When lockdown was announced, many of us thought it could at least be a chance to give our skin a break.
No make-up for weeks, more opportunity for sleep, less exposure to pollution without daily commutes – surely we should all be glowing and dewy by now.
So why hasn’t it worked out like that? Loads of us are actually finding that our skin is breaking out, oily, dull or dry during lockdown. Which is an added stress that we really don’t need right now.
We asked a couple of experts to explain the phenomenon of ‘lockdown skin’ – and help us understand why being inside and doing nothing isn’t necessarily the best thing for our beauty regimes.
Leading aesthetics doctor Dr Nina Bal, says our diets could be one of the key culprits.
‘More people are likely to be snacking due to boredom and for comfort,’ Dr Nina tells Metro.co.uk.
She also says that being at home so much might mean we are increasing the time we spend with out electronic devises.She says tablets, computers and phone screens create damaging radiations that are reflected back on to our skin.
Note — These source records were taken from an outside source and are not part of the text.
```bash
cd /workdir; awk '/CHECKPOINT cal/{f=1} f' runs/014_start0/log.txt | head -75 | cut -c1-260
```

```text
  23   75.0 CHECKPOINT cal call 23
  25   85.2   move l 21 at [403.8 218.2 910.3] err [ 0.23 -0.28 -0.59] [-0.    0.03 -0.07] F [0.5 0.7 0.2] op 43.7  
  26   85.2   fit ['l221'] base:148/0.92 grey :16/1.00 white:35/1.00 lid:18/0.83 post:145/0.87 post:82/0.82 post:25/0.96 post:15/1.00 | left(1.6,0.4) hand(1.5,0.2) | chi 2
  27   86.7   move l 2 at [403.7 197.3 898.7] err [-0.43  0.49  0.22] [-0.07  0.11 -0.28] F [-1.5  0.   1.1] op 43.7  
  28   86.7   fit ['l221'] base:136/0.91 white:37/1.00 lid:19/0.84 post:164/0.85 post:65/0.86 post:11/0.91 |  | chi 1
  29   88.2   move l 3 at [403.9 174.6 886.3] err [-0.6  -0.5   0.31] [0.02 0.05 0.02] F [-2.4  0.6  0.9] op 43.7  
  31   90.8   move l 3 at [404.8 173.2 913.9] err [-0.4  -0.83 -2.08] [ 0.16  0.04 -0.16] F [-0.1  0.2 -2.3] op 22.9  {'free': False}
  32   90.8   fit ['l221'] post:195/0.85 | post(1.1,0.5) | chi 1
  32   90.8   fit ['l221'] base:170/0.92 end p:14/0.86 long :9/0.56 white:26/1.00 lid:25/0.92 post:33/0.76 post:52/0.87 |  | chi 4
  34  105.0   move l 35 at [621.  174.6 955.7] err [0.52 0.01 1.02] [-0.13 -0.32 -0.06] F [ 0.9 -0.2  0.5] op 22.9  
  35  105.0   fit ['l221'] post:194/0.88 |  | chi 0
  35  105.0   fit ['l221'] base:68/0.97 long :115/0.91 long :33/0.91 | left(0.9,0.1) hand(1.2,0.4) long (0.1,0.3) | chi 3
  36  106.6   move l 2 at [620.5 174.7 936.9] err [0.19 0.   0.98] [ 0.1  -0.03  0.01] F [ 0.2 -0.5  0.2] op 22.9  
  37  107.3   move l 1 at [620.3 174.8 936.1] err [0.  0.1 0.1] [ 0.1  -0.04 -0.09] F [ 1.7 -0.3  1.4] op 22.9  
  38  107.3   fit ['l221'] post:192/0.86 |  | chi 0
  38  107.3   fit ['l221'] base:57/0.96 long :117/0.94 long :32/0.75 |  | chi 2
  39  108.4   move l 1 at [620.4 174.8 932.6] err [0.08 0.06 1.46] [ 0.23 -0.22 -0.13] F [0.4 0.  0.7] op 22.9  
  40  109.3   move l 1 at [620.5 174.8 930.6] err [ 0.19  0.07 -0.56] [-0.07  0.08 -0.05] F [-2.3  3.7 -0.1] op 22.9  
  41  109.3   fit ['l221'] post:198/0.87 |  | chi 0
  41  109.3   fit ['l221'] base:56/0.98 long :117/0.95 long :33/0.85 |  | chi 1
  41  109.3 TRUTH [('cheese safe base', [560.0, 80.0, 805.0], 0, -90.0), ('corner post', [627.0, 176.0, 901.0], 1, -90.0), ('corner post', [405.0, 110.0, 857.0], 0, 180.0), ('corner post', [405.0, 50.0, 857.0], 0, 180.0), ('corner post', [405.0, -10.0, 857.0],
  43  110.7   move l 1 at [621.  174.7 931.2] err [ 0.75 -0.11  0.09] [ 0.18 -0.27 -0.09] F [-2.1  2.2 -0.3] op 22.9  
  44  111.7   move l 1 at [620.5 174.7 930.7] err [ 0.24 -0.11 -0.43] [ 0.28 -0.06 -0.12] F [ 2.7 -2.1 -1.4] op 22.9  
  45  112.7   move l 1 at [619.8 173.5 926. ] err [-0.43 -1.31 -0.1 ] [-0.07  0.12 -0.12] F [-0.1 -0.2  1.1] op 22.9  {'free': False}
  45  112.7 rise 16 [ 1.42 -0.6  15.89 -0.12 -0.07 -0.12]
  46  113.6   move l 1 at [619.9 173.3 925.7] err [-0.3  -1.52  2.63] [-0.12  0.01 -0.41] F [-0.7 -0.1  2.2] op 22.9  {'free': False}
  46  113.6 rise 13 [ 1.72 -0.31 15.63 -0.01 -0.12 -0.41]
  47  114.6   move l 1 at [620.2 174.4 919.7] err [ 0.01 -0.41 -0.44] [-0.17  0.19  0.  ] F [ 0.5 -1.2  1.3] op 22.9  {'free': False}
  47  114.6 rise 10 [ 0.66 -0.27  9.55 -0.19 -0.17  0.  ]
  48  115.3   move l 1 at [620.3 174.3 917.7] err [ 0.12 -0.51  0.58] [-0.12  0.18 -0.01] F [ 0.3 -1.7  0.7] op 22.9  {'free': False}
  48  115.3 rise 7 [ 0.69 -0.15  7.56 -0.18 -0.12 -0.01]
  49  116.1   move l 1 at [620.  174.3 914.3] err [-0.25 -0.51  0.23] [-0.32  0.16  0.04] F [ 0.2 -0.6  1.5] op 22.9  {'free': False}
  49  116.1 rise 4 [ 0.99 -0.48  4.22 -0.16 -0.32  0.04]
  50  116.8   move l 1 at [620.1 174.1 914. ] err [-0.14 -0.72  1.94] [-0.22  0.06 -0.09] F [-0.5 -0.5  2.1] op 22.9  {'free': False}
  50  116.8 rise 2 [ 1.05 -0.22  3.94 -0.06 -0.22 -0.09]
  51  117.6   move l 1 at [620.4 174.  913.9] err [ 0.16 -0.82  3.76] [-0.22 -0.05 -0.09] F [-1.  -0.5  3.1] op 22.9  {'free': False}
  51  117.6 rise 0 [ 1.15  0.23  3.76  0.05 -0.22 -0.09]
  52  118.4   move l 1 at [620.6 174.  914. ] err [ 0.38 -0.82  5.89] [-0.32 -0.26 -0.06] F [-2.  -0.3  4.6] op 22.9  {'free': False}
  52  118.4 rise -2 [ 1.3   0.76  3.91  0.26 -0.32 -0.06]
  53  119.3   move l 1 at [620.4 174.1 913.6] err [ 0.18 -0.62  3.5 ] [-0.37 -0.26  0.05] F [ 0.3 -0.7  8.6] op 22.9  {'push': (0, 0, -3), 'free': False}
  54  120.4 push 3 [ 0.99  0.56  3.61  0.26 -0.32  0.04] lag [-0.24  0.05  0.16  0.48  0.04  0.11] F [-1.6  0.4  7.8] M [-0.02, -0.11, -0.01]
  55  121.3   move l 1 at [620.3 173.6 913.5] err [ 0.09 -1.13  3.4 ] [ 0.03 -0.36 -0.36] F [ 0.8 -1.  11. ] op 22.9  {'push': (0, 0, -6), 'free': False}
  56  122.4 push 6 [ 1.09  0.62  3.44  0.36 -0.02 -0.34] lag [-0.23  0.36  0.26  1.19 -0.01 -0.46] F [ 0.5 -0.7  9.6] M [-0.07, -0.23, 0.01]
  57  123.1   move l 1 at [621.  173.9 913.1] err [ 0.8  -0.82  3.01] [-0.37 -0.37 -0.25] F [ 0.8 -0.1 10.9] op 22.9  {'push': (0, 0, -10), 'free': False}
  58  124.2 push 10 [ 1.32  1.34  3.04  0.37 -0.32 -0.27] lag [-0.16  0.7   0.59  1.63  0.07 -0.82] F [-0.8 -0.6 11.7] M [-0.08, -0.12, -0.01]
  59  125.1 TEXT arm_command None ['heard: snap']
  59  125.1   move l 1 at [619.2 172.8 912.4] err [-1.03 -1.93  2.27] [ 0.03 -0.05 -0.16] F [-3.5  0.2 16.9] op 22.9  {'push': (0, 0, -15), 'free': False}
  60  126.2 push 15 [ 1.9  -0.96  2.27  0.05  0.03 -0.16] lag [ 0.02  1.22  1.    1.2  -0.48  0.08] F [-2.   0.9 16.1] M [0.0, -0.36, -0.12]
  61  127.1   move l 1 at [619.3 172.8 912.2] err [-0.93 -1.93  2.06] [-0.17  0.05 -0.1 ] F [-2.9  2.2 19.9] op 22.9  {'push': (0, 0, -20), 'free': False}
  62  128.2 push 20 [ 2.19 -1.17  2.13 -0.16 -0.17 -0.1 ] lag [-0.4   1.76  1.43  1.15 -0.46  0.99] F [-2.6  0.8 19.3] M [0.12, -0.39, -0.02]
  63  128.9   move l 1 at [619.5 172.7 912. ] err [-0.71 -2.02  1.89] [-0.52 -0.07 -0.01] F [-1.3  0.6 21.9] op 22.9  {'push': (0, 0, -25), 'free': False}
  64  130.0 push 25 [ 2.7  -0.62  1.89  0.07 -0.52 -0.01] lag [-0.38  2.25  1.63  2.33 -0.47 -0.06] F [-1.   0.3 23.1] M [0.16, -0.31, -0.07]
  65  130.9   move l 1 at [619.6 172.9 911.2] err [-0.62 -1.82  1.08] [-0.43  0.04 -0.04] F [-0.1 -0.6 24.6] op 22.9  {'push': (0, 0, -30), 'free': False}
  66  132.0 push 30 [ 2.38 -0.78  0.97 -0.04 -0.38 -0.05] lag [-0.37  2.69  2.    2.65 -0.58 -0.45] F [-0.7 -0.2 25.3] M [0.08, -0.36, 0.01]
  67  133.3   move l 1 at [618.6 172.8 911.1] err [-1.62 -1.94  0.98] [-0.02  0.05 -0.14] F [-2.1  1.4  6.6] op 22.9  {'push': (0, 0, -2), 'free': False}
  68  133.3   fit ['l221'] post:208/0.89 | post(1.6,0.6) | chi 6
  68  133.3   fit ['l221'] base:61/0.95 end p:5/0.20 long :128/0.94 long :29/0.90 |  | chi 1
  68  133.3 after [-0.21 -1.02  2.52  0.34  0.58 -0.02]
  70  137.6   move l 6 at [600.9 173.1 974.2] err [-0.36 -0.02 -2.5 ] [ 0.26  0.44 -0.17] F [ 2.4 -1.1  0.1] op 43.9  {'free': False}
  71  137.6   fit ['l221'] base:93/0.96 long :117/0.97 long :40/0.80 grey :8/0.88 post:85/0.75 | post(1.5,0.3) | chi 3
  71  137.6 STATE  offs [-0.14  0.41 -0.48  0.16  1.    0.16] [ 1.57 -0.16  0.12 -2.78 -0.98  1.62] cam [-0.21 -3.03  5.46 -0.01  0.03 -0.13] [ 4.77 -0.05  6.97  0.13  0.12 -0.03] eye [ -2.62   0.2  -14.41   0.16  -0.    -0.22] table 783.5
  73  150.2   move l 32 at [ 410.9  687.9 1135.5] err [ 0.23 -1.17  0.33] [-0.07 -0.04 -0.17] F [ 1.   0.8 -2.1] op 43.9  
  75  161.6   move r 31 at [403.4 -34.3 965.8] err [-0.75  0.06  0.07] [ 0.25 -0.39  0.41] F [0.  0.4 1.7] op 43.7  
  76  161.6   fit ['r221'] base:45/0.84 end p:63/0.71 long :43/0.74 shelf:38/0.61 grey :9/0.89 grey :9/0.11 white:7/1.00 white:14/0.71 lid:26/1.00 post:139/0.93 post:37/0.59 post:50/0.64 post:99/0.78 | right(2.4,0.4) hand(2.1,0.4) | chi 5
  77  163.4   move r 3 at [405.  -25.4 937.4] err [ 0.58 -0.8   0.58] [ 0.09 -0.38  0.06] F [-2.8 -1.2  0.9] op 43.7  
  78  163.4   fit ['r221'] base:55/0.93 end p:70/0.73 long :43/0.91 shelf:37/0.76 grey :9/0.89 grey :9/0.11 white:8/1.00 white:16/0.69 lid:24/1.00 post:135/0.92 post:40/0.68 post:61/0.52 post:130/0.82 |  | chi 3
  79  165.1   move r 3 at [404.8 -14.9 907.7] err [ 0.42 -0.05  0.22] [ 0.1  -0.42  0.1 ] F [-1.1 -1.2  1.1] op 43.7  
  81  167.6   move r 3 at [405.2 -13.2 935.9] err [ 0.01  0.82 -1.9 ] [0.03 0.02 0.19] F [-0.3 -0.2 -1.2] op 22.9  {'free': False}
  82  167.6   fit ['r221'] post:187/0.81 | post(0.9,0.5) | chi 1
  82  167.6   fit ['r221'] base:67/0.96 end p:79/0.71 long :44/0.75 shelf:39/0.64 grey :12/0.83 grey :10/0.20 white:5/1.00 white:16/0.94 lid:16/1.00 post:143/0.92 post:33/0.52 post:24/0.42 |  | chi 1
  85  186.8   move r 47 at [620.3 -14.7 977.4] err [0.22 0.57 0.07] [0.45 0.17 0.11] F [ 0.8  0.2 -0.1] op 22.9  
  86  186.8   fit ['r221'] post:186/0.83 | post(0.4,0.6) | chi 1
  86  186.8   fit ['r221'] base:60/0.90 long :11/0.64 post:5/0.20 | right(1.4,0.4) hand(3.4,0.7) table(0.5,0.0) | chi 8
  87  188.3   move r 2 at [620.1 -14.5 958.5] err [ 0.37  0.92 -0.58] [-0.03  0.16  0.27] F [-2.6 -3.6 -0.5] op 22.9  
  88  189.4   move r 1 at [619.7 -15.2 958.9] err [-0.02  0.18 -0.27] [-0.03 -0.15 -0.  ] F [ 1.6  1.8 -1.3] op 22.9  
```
Skincare expert Vivienne Taslmat says the stress of being in lockdown and having our normal routines upended could also be behind skin problems.
‘Bad skin is often caused by stress, your body creates cortisol under stress (especially stress you have no control over),’ Vivienne tells Metro.co.uk. ‘Which in turn leads to oily skin and breaks out – also swelling and rashes.
‘What many people do not realise is that the gut and the skin are interconnected, if you are overeating or stress eating this can often lead to eczema and rosacea.’
Another key issue that Vivienne highlights is potential dehydration. Are you drinking enough water now you’re working from home? And are you drinking the right kinds of liquids?
‘Dehydration can be from two factors; not drinking enough water and drinking too many cups of coffee, tea or sugary beverages which will dehydrate your skin,’ says Vivienne.
‘If dehydration is your issue, have a bottle of water by your bed – as soon as you get up drink it, use a water app to remind yourself to drink water and don’t ignore it,’ she adds. ‘Replace tea with hot lemon water.’
As well as making a big effort to stay hydrated, there are other things you can do to try to limit the effects of ‘lockdown skin’.
How to improve your skin during lockdown
Dr Nina says we should avoiding eating too much refined sugars and chocolate, because they will dehydrate the skin and can cause breakouts.
‘Eat plenty of fruit and vegetables, they will nourish your skin with a lot of vitamins, also eating plenty of dried fruits will help because of their high fibre content and antioxidants,’ she suggests.
‘This will help your digestive system get rid of toxins, great if you want to prevent spots and acne too.’
When it comes to technology, Dr Nina says it’s vital to make sure you’re taking breaks from being in front of screens.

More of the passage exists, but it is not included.